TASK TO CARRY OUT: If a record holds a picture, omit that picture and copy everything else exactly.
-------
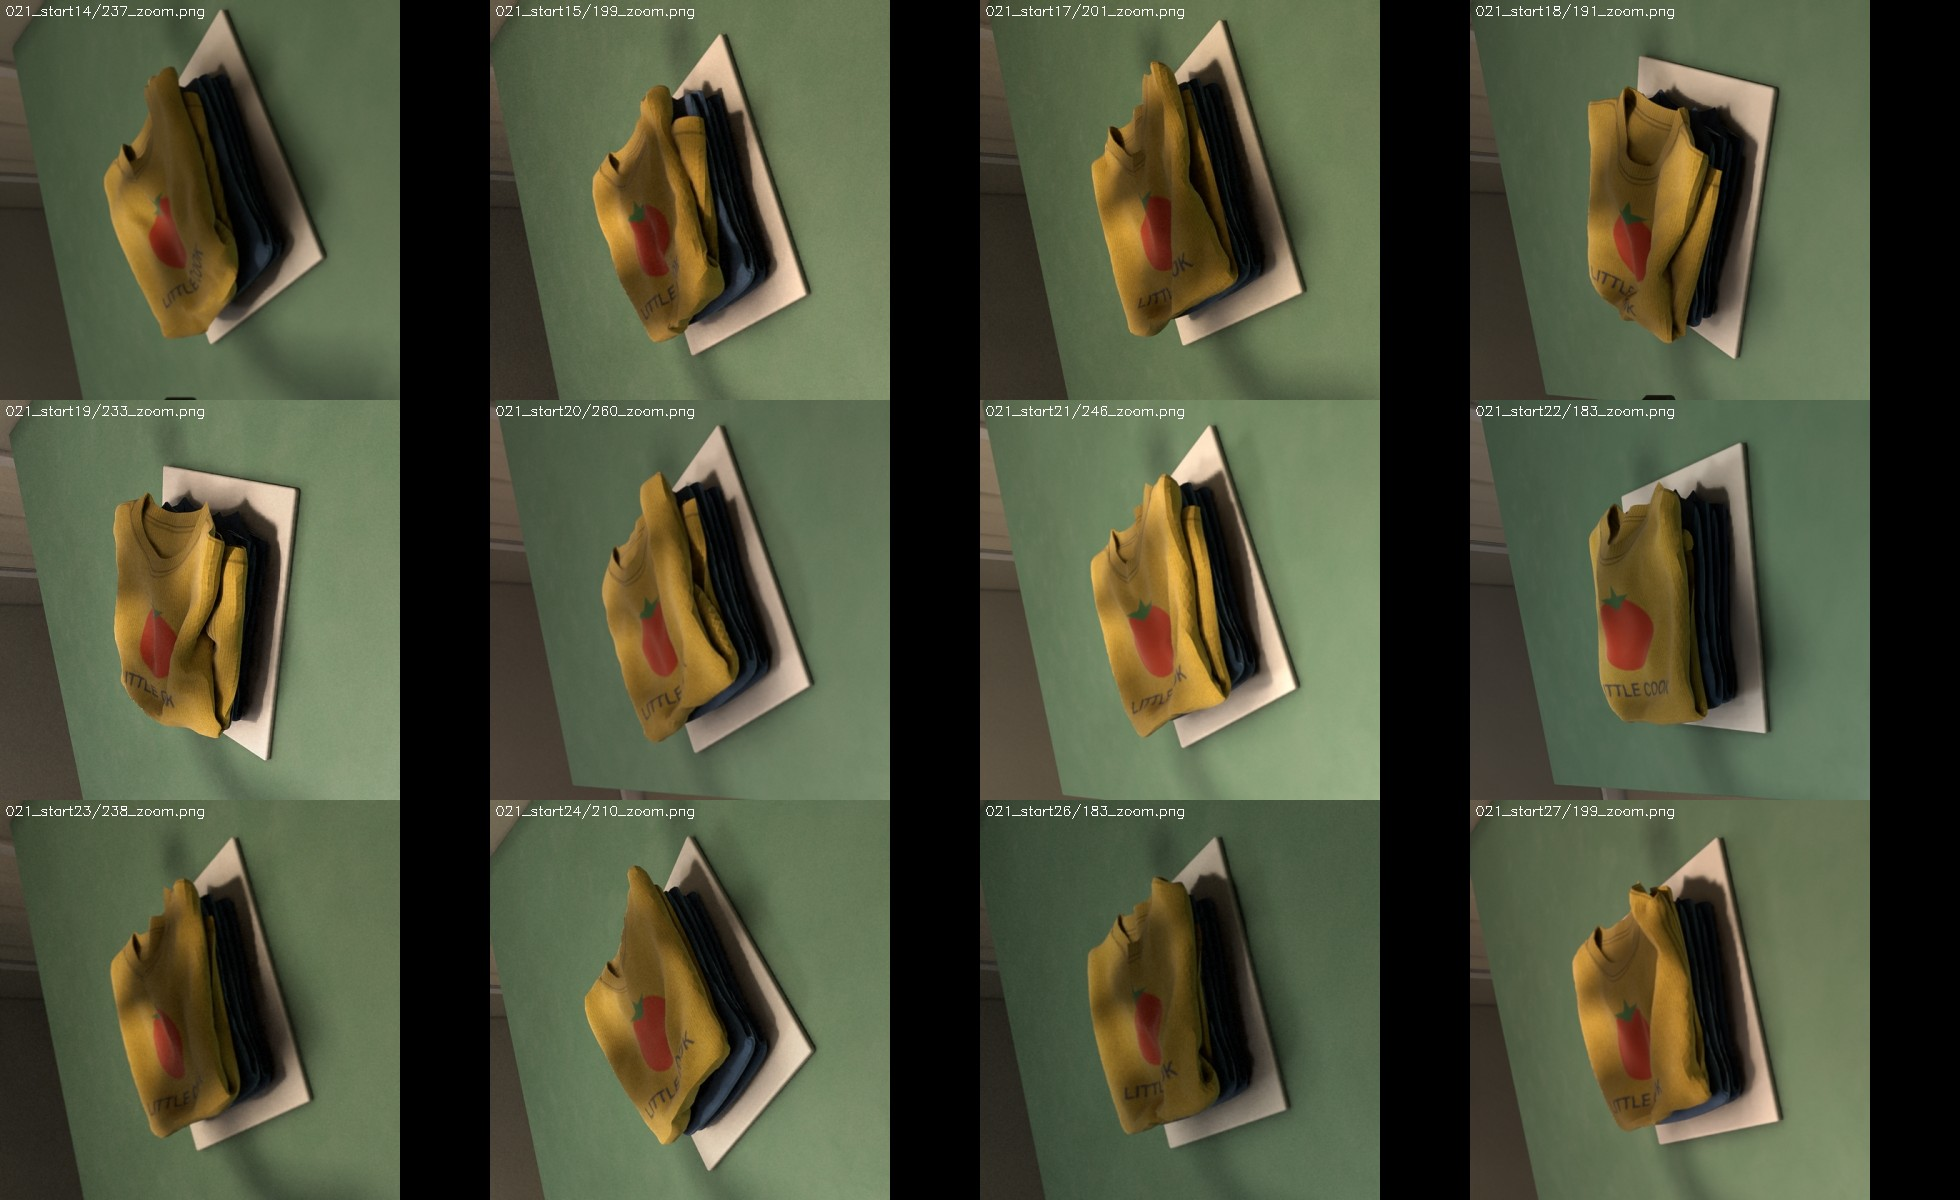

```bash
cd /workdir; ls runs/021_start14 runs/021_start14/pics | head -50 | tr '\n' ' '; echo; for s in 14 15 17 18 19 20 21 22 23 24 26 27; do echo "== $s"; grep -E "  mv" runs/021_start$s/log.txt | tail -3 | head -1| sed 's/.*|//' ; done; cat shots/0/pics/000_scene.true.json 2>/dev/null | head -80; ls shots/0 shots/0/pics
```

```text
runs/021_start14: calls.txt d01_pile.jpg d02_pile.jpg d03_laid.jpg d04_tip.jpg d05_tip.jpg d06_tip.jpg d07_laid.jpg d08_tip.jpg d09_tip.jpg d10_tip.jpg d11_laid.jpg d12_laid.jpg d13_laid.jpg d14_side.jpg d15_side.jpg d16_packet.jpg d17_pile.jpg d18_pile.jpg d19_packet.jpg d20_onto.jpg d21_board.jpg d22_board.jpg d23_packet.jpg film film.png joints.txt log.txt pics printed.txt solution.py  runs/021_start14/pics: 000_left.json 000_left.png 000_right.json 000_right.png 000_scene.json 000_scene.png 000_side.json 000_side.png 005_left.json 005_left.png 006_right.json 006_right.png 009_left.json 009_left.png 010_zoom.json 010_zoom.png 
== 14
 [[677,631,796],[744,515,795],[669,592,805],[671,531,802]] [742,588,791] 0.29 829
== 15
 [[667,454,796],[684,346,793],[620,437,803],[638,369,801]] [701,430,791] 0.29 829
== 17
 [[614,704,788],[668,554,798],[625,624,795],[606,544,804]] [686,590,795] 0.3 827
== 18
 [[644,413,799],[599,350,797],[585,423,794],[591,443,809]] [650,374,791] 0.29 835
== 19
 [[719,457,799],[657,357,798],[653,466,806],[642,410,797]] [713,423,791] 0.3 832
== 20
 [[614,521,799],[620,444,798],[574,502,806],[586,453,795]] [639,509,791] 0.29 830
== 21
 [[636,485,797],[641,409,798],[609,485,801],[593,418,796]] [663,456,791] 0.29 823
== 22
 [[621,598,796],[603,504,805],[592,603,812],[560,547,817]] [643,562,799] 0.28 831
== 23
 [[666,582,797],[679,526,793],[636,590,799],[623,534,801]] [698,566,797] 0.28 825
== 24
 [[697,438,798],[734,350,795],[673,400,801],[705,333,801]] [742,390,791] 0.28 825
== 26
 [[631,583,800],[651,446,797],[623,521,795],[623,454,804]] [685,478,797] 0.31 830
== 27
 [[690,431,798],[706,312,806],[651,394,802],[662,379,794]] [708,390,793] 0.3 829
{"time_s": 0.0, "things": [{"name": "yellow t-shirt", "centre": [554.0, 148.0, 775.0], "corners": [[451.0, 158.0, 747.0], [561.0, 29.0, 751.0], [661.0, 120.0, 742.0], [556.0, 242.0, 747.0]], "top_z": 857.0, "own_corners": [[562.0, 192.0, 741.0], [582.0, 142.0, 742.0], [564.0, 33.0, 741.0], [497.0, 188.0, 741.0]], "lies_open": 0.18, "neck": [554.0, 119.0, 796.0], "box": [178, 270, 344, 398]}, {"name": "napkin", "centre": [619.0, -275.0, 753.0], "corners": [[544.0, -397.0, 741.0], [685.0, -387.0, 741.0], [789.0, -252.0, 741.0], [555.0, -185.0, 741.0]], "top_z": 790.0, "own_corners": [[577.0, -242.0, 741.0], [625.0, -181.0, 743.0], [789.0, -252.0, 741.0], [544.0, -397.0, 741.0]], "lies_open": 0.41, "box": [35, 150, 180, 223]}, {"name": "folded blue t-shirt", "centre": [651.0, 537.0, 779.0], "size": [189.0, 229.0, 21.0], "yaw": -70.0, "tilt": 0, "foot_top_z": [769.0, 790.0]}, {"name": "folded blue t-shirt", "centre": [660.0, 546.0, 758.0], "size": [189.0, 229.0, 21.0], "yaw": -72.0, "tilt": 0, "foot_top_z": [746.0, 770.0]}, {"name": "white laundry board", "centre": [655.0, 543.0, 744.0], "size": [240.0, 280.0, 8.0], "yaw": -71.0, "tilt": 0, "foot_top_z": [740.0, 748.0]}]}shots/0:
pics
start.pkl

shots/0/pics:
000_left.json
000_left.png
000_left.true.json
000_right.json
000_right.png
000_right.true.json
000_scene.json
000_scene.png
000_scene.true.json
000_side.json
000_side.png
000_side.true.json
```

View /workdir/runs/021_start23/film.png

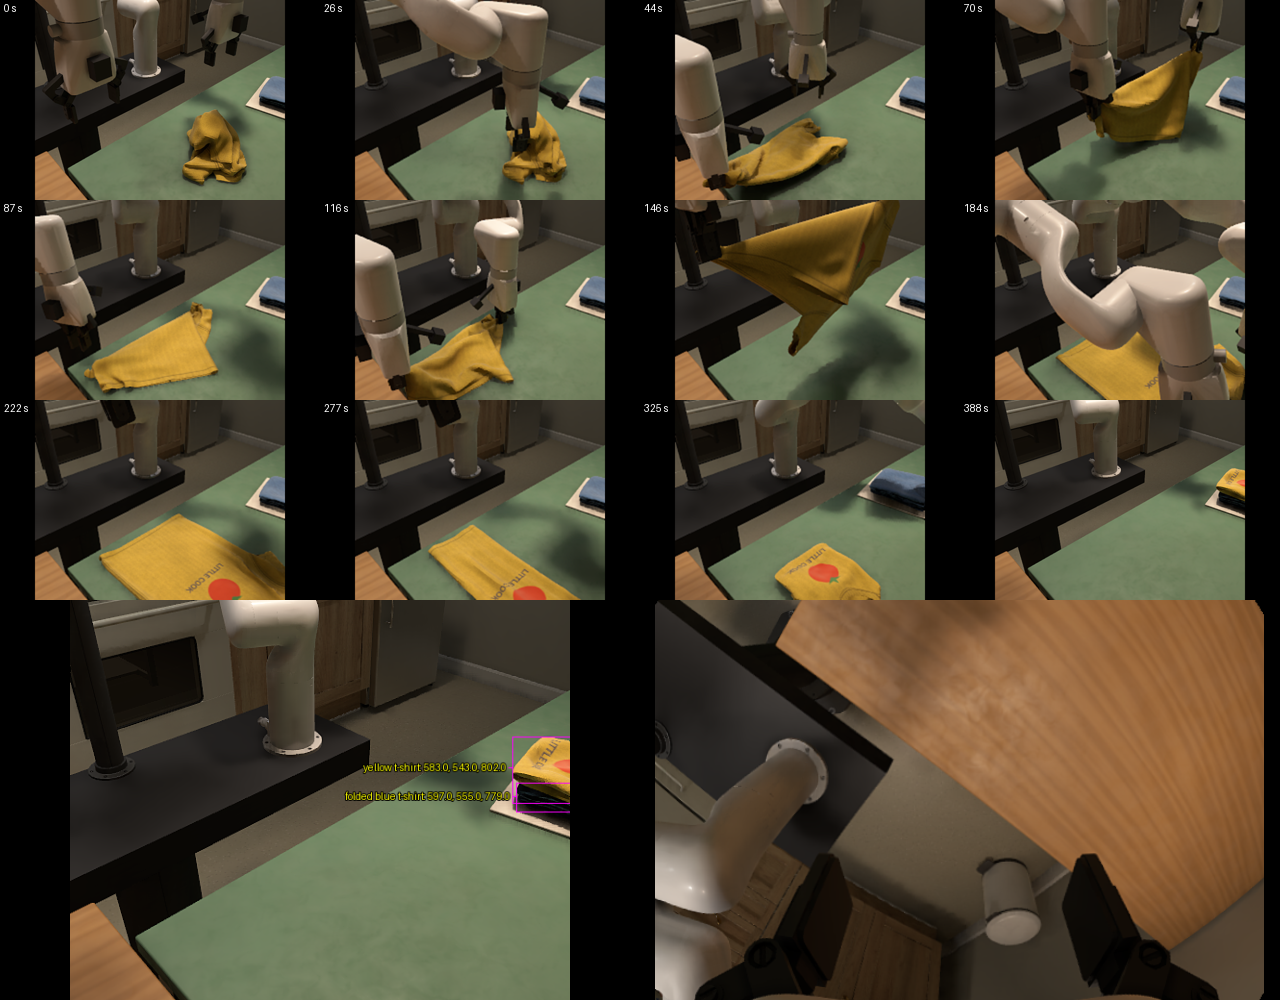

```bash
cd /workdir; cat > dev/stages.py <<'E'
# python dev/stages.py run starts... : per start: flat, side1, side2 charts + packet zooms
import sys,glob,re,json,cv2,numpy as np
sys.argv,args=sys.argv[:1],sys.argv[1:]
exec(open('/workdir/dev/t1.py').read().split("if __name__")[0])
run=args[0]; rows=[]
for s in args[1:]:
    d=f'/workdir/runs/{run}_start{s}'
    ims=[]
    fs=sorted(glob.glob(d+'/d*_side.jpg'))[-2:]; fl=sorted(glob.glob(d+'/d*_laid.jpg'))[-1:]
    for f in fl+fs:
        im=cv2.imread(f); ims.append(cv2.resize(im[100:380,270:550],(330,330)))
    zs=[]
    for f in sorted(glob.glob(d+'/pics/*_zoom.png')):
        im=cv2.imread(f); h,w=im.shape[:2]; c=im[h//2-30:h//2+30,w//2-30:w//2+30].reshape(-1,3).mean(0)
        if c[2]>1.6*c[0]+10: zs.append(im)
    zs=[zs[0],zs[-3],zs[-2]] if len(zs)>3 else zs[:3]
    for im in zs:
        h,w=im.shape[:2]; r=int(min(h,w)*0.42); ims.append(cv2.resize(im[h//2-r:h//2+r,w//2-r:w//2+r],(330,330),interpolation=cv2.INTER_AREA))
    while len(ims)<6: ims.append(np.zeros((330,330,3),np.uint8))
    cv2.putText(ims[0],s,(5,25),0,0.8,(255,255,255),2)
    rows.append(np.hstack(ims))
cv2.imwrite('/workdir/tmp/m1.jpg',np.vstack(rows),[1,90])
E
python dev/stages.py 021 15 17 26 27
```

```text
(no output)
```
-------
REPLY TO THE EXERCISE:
```bash
cd /workdir; ls runs/021_start14 runs/021_start14/pics | head -50 | tr '\n' ' '; echo; for s in 14 15 17 18 19 20 21 22 23 24 26 27; do echo "== $s"; grep -E "  mv" runs/021_start$s/log.txt | tail -3 | head -1| sed 's/.*|//' ; done; cat shots/0/pics/000_scene.true.json 2>/dev/null | head -80; ls shots/0 shots/0/pics
```

```text
runs/021_start14: calls.txt d01_pile.jpg d02_pile.jpg d03_laid.jpg d04_tip.jpg d05_tip.jpg d06_tip.jpg d07_laid.jpg d08_tip.jpg d09_tip.jpg d10_tip.jpg d11_laid.jpg d12_laid.jpg d13_laid.jpg d14_side.jpg d15_side.jpg d16_packet.jpg d17_pile.jpg d18_pile.jpg d19_packet.jpg d20_onto.jpg d21_board.jpg d22_board.jpg d23_packet.jpg film film.png joints.txt log.txt pics printed.txt solution.py  runs/021_start14/pics: 000_left.json 000_left.png 000_right.json 000_right.png 000_scene.json 000_scene.png 000_side.json 000_side.png 005_left.json 005_left.png 006_right.json 006_right.png 009_left.json 009_left.png 010_zoom.json 010_zoom.png 
== 14
 [[677,631,796],[744,515,795],[669,592,805],[671,531,802]] [742,588,791] 0.29 829
== 15
 [[667,454,796],[684,346,793],[620,437,803],[638,369,801]] [701,430,791] 0.29 829
== 17
 [[614,704,788],[668,554,798],[625,624,795],[606,544,804]] [686,590,795] 0.3 827
== 18
 [[644,413,799],[599,350,797],[585,423,794],[591,443,809]] [650,374,791] 0.29 835
== 19
 [[719,457,799],[657,357,798],[653,466,806],[642,410,797]] [713,423,791] 0.3 832
== 20
 [[614,521,799],[620,444,798],[574,502,806],[586,453,795]] [639,509,791] 0.29 830
== 21
 [[636,485,797],[641,409,798],[609,485,801],[593,418,796]] [663,456,791] 0.29 823
== 22
 [[621,598,796],[603,504,805],[592,603,812],[560,547,817]] [643,562,799] 0.28 831
== 23
 [[666,582,797],[679,526,793],[636,590,799],[623,534,801]] [698,566,797] 0.28 825
== 24
 [[697,438,798],[734,350,795],[673,400,801],[705,333,801]] [742,390,791] 0.28 825
== 26
 [[631,583,800],[651,446,797],[623,521,795],[623,454,804]] [685,478,797] 0.31 830
== 27
 [[690,431,798],[706,312,806],[651,394,802],[662,379,794]] [708,390,793] 0.3 829
{"time_s": 0.0, "things": [{"name": "yellow t-shirt", "centre": [554.0, 148.0, 775.0], "corners": [[451.0, 158.0, 747.0], [561.0, 29.0, 751.0], [661.0, 120.0, 742.0], [556.0, 242.0, 747.0]], "top_z": 857.0, "own_corners": [[562.0, 192.0, 741.0], [582.0, 142.0, 742.0], [564.0, 33.0, 741.0], [497.0, 188.0, 741.0]], "lies_open": 0.18, "neck": [554.0, 119.0, 796.0], "box": [178, 270, 344, 398]}, {"name": "napkin", "centre": [619.0, -275.0, 753.0], "corners": [[544.0, -397.0, 741.0], [685.0, -387.0, 741.0], [789.0, -252.0, 741.0], [555.0, -185.0, 741.0]], "top_z": 790.0, "own_corners": [[577.0, -242.0, 741.0], [625.0, -181.0, 743.0], [789.0, -252.0, 741.0], [544.0, -397.0, 741.0]], "lies_open": 0.41, "box": [35, 150, 180, 223]}, {"name": "folded blue t-shirt", "centre": [651.0, 537.0, 779.0], "size": [189.0, 229.0, 21.0], "yaw": -70.0, "tilt": 0, "foot_top_z": [769.0, 790.0]}, {"name": "folded blue t-shirt", "centre": [660.0, 546.0, 758.0], "size": [189.0, 229.0, 21.0], "yaw": -72.0, "tilt": 0, "foot_top_z": [746.0, 770.0]}, {"name": "white laundry board", "centre": [655.0, 543.0, 744.0], "size": [240.0, 280.0, 8.0], "yaw": -71.0, "tilt": 0, "foot_top_z": [740.0, 748.0]}]}shots/0:
pics
start.pkl

shots/0/pics:
000_left.json
000_left.png
000_left.true.json
000_right.json
000_right.png
000_right.true.json
000_scene.json
000_scene.png
000_scene.true.json
000_side.json
000_side.png
000_side.true.json
```

View /workdir/runs/021_start23/film.png


```bash
cd /workdir; cat > dev/stages.py <<'E'
# python dev/stages.py run starts... : per start: flat, side1, side2 charts + packet zooms
import sys,glob,re,json,cv2,numpy as np
sys.argv,args=sys.argv[:1],sys.argv[1:]
exec(open('/workdir/dev/t1.py').read().split("if __name__")[0])
run=args[0]; rows=[]
for s in args[1:]:
    d=f'/workdir/runs/{run}_start{s}'
    ims=[]
    fs=sorted(glob.glob(d+'/d*_side.jpg'))[-2:]; fl=sorted(glob.glob(d+'/d*_laid.jpg'))[-1:]
    for f in fl+fs:
        im=cv2.imread(f); ims.append(cv2.resize(im[100:380,270:550],(330,330)))
    zs=[]
    for f in sorted(glob.glob(d+'/pics/*_zoom.png')):
        im=cv2.imread(f); h,w=im.shape[:2]; c=im[h//2-30:h//2+30,w//2-30:w//2+30].reshape(-1,3).mean(0)
        if c[2]>1.6*c[0]+10: zs.append(im)
    zs=[zs[0],zs[-3],zs[-2]] if len(zs)>3 else zs[:3]
    for im in zs:
        h,w=im.shape[:2]; r=int(min(h,w)*0.42); ims.append(cv2.resize(im[h//2-r:h//2+r,w//2-r:w//2+r],(330,330),interpolation=cv2.INTER_AREA))
    while len(ims)<6: ims.append(np.zeros((330,330,3),np.uint8))
    cv2.putText(ims[0],s,(5,25),0,0.8,(255,255,255),2)
    rows.append(np.hstack(ims))
cv2.imwrite('/workdir/tmp/m1.jpg',np.vstack(rows),[1,90])
E
python dev/stages.py 021 15 17 26 27
```

```text
(no output)
```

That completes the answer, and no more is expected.